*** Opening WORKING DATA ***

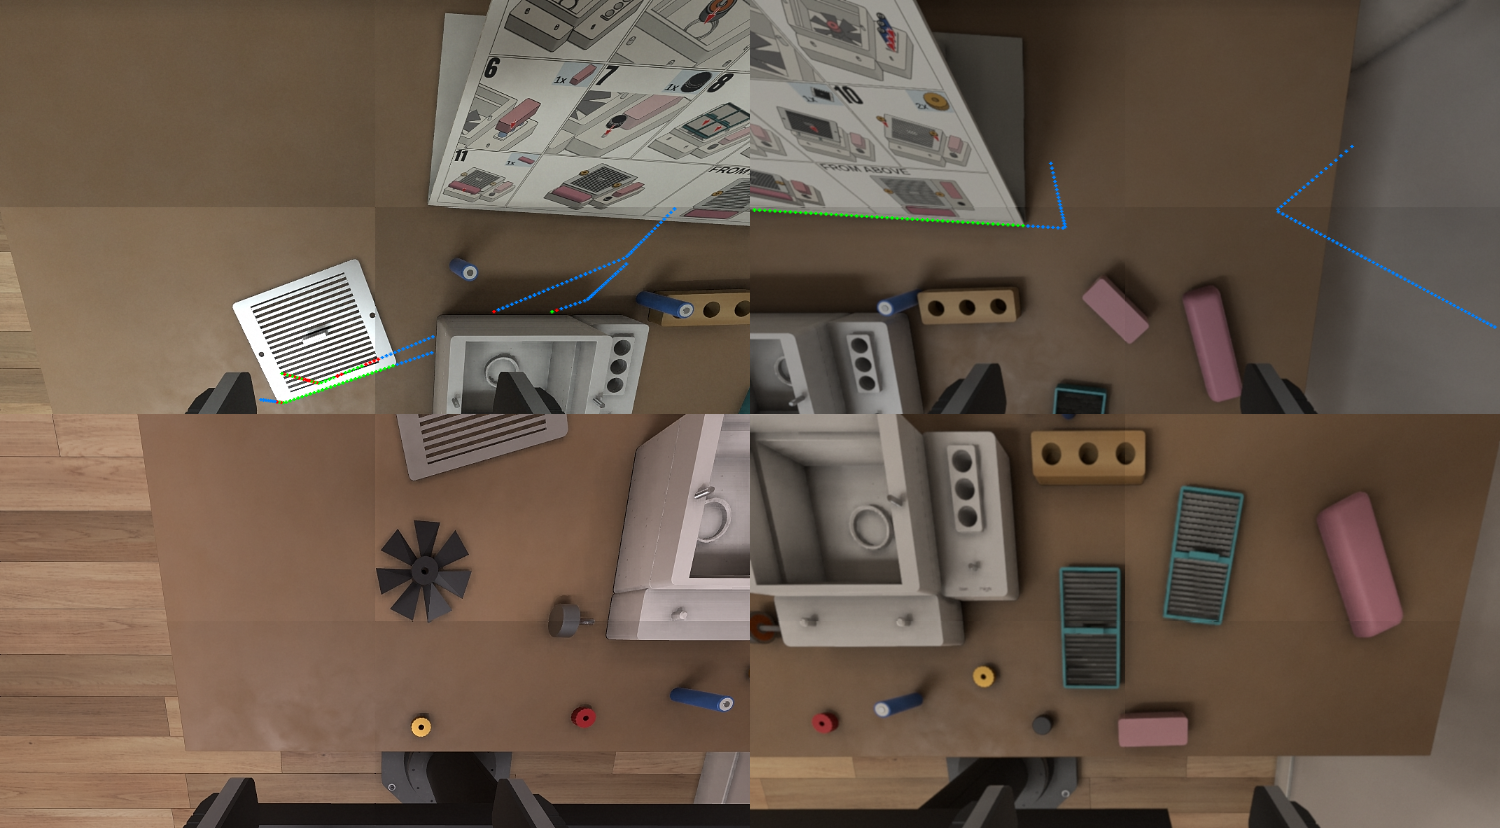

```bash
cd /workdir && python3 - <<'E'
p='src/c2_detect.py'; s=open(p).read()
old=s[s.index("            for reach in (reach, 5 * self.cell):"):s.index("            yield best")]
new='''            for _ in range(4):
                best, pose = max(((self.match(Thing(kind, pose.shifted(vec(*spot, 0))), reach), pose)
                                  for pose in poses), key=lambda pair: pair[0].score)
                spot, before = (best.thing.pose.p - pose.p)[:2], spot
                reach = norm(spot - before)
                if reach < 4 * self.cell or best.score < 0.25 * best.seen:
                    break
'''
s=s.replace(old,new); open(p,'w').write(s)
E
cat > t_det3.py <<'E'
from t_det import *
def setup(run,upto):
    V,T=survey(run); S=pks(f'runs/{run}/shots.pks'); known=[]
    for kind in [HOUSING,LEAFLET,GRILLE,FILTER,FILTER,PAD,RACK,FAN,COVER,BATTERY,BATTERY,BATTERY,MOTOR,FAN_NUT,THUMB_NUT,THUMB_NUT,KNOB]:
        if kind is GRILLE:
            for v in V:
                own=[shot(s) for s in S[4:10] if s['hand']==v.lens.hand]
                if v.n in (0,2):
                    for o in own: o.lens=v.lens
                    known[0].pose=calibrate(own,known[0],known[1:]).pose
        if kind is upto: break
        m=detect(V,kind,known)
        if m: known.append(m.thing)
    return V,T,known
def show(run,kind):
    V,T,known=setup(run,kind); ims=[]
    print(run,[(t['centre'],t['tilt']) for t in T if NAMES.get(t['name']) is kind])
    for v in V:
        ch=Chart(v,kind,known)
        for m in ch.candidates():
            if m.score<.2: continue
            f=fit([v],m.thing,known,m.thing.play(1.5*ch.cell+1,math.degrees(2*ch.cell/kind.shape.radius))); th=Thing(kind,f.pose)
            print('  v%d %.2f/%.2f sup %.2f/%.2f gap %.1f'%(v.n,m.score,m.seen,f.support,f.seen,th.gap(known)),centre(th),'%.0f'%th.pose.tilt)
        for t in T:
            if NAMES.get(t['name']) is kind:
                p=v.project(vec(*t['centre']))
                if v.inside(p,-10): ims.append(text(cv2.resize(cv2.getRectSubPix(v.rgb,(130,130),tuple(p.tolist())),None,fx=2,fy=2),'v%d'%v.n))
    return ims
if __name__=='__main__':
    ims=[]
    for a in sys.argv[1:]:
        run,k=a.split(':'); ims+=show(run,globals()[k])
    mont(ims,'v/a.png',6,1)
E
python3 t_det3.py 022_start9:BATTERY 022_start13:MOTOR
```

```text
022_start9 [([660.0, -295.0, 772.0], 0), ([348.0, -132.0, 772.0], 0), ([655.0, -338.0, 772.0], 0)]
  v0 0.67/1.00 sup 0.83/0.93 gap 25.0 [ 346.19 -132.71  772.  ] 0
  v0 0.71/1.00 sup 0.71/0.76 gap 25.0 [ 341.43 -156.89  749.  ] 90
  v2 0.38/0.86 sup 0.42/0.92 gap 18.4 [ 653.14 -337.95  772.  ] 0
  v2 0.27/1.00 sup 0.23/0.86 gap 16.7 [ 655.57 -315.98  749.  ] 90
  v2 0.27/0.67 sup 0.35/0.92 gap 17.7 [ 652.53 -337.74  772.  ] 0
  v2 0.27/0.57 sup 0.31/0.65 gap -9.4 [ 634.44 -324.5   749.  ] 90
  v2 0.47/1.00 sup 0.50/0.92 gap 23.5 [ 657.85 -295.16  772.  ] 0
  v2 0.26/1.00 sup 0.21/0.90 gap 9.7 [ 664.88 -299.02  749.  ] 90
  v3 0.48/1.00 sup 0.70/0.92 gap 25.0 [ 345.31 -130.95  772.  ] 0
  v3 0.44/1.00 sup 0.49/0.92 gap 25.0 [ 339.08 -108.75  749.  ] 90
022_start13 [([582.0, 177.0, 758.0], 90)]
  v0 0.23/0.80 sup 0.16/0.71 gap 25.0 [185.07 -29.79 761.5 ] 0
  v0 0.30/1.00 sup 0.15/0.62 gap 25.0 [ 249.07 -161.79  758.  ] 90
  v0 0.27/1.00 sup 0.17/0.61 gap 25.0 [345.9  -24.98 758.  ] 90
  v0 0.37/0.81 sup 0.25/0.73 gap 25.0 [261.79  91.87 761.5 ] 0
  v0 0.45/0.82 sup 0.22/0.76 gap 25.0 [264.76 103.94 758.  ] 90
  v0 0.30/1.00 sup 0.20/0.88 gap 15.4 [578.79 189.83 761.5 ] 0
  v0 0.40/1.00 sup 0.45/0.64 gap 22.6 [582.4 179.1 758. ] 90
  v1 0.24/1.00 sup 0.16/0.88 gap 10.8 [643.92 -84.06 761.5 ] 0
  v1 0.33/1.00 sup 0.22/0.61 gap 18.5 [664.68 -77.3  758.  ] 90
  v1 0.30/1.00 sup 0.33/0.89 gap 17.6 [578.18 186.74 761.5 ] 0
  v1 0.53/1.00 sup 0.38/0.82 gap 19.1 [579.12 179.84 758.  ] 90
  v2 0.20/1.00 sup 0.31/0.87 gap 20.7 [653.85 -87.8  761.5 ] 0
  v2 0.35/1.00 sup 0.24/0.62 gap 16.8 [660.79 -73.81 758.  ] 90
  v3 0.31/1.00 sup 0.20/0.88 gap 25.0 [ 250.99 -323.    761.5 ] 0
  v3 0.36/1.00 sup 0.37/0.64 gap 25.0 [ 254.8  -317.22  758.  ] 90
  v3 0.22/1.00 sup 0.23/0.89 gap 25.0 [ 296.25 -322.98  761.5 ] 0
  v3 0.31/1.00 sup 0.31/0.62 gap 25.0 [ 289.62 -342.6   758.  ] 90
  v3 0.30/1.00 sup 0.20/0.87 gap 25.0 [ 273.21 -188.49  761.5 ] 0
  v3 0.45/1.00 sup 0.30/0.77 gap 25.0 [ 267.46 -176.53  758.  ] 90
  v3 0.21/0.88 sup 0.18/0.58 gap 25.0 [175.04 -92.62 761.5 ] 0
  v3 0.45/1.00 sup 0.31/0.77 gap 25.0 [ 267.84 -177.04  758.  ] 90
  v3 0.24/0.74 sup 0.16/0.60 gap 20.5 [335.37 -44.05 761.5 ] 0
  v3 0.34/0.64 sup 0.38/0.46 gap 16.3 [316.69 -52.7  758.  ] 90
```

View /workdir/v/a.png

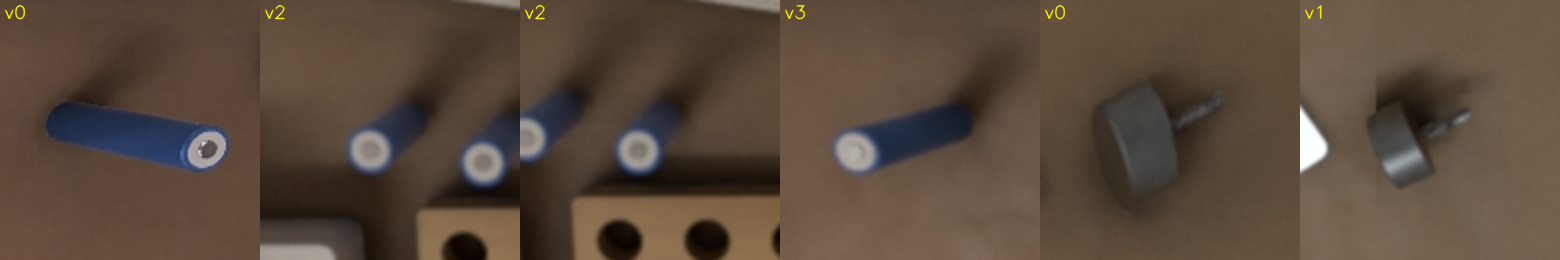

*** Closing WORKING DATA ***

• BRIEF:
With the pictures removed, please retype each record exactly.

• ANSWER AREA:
```bash
cd /workdir && python3 - <<'E'
p='src/c2_detect.py'; s=open(p).read()
old=s[s.index("            for reach in (reach, 5 * self.cell):"):s.index("            yield best")]
new='''            for _ in range(4):
                best, pose = max(((self.match(Thing(kind, pose.shifted(vec(*spot, 0))), reach), pose)
                                  for pose in poses), key=lambda pair: pair[0].score)
                spot, before = (best.thing.pose.p - pose.p)[:2], spot
                reach = norm(spot - before)
                if reach < 4 * self.cell or best.score < 0.25 * best.seen:
                    break
'''
s=s.replace(old,new); open(p,'w').write(s)
E
cat > t_det3.py <<'E'
from t_det import *
def setup(run,upto):
    V,T=survey(run); S=pks(f'runs/{run}/shots.pks'); known=[]
    for kind in [HOUSING,LEAFLET,GRILLE,FILTER,FILTER,PAD,RACK,FAN,COVER,BATTERY,BATTERY,BATTERY,MOTOR,FAN_NUT,THUMB_NUT,THUMB_NUT,KNOB]:
        if kind is GRILLE:
            for v in V:
                own=[shot(s) for s in S[4:10] if s['hand']==v.lens.hand]
                if v.n in (0,2):
                    for o in own: o.lens=v.lens
                    known[0].pose=calibrate(own,known[0],known[1:]).pose
        if kind is upto: break
        m=detect(V,kind,known)
        if m: known.append(m.thing)
    return V,T,known
def show(run,kind):
    V,T,known=setup(run,kind); ims=[]
    print(run,[(t['centre'],t['tilt']) for t in T if NAMES.get(t['name']) is kind])
    for v in V:
        ch=Chart(v,kind,known)
        for m in ch.candidates():
            if m.score<.2: continue
            f=fit([v],m.thing,known,m.thing.play(1.5*ch.cell+1,math.degrees(2*ch.cell/kind.shape.radius))); th=Thing(kind,f.pose)
            print('  v%d %.2f/%.2f sup %.2f/%.2f gap %.1f'%(v.n,m.score,m.seen,f.support,f.seen,th.gap(known)),centre(th),'%.0f'%th.pose.tilt)
        for t in T:
            if NAMES.get(t['name']) is kind:
                p=v.project(vec(*t['centre']))
                if v.inside(p,-10): ims.append(text(cv2.resize(cv2.getRectSubPix(v.rgb,(130,130),tuple(p.tolist())),None,fx=2,fy=2),'v%d'%v.n))
    return ims
if __name__=='__main__':
    ims=[]
    for a in sys.argv[1:]:
        run,k=a.split(':'); ims+=show(run,globals()[k])
    mont(ims,'v/a.png',6,1)
E
python3 t_det3.py 022_start9:BATTERY 022_start13:MOTOR
```

```text
022_start9 [([660.0, -295.0, 772.0], 0), ([348.0, -132.0, 772.0], 0), ([655.0, -338.0, 772.0], 0)]
  v0 0.67/1.00 sup 0.83/0.93 gap 25.0 [ 346.19 -132.71  772.  ] 0
  v0 0.71/1.00 sup 0.71/0.76 gap 25.0 [ 341.43 -156.89  749.  ] 90
  v2 0.38/0.86 sup 0.42/0.92 gap 18.4 [ 653.14 -337.95  772.  ] 0
  v2 0.27/1.00 sup 0.23/0.86 gap 16.7 [ 655.57 -315.98  749.  ] 90
  v2 0.27/0.67 sup 0.35/0.92 gap 17.7 [ 652.53 -337.74  772.  ] 0
  v2 0.27/0.57 sup 0.31/0.65 gap -9.4 [ 634.44 -324.5   749.  ] 90
  v2 0.47/1.00 sup 0.50/0.92 gap 23.5 [ 657.85 -295.16  772.  ] 0
  v2 0.26/1.00 sup 0.21/0.90 gap 9.7 [ 664.88 -299.02  749.  ] 90
  v3 0.48/1.00 sup 0.70/0.92 gap 25.0 [ 345.31 -130.95  772.  ] 0
  v3 0.44/1.00 sup 0.49/0.92 gap 25.0 [ 339.08 -108.75  749.  ] 90
022_start13 [([582.0, 177.0, 758.0], 90)]
  v0 0.23/0.80 sup 0.16/0.71 gap 25.0 [185.07 -29.79 761.5 ] 0
  v0 0.30/1.00 sup 0.15/0.62 gap 25.0 [ 249.07 -161.79  758.  ] 90
  v0 0.27/1.00 sup 0.17/0.61 gap 25.0 [345.9  -24.98 758.  ] 90
  v0 0.37/0.81 sup 0.25/0.73 gap 25.0 [261.79  91.87 761.5 ] 0
  v0 0.45/0.82 sup 0.22/0.76 gap 25.0 [264.76 103.94 758.  ] 90
  v0 0.30/1.00 sup 0.20/0.88 gap 15.4 [578.79 189.83 761.5 ] 0
  v0 0.40/1.00 sup 0.45/0.64 gap 22.6 [582.4 179.1 758. ] 90
  v1 0.24/1.00 sup 0.16/0.88 gap 10.8 [643.92 -84.06 761.5 ] 0
  v1 0.33/1.00 sup 0.22/0.61 gap 18.5 [664.68 -77.3  758.  ] 90
  v1 0.30/1.00 sup 0.33/0.89 gap 17.6 [578.18 186.74 761.5 ] 0
  v1 0.53/1.00 sup 0.38/0.82 gap 19.1 [579.12 179.84 758.  ] 90
  v2 0.20/1.00 sup 0.31/0.87 gap 20.7 [653.85 -87.8  761.5 ] 0
  v2 0.35/1.00 sup 0.24/0.62 gap 16.8 [660.79 -73.81 758.  ] 90
  v3 0.31/1.00 sup 0.20/0.88 gap 25.0 [ 250.99 -323.    761.5 ] 0
  v3 0.36/1.00 sup 0.37/0.64 gap 25.0 [ 254.8  -317.22  758.  ] 90
  v3 0.22/1.00 sup 0.23/0.89 gap 25.0 [ 296.25 -322.98  761.5 ] 0
  v3 0.31/1.00 sup 0.31/0.62 gap 25.0 [ 289.62 -342.6   758.  ] 90
  v3 0.30/1.00 sup 0.20/0.87 gap 25.0 [ 273.21 -188.49  761.5 ] 0
  v3 0.45/1.00 sup 0.30/0.77 gap 25.0 [ 267.46 -176.53  758.  ] 90
  v3 0.21/0.88 sup 0.18/0.58 gap 25.0 [175.04 -92.62 761.5 ] 0
  v3 0.45/1.00 sup 0.31/0.77 gap 25.0 [ 267.84 -177.04  758.  ] 90
  v3 0.24/0.74 sup 0.16/0.60 gap 20.5 [335.37 -44.05 761.5 ] 0
  v3 0.34/0.64 sup 0.38/0.46 gap 16.3 [316.69 -52.7  758.  ] 90
```

View /workdir/v/a.png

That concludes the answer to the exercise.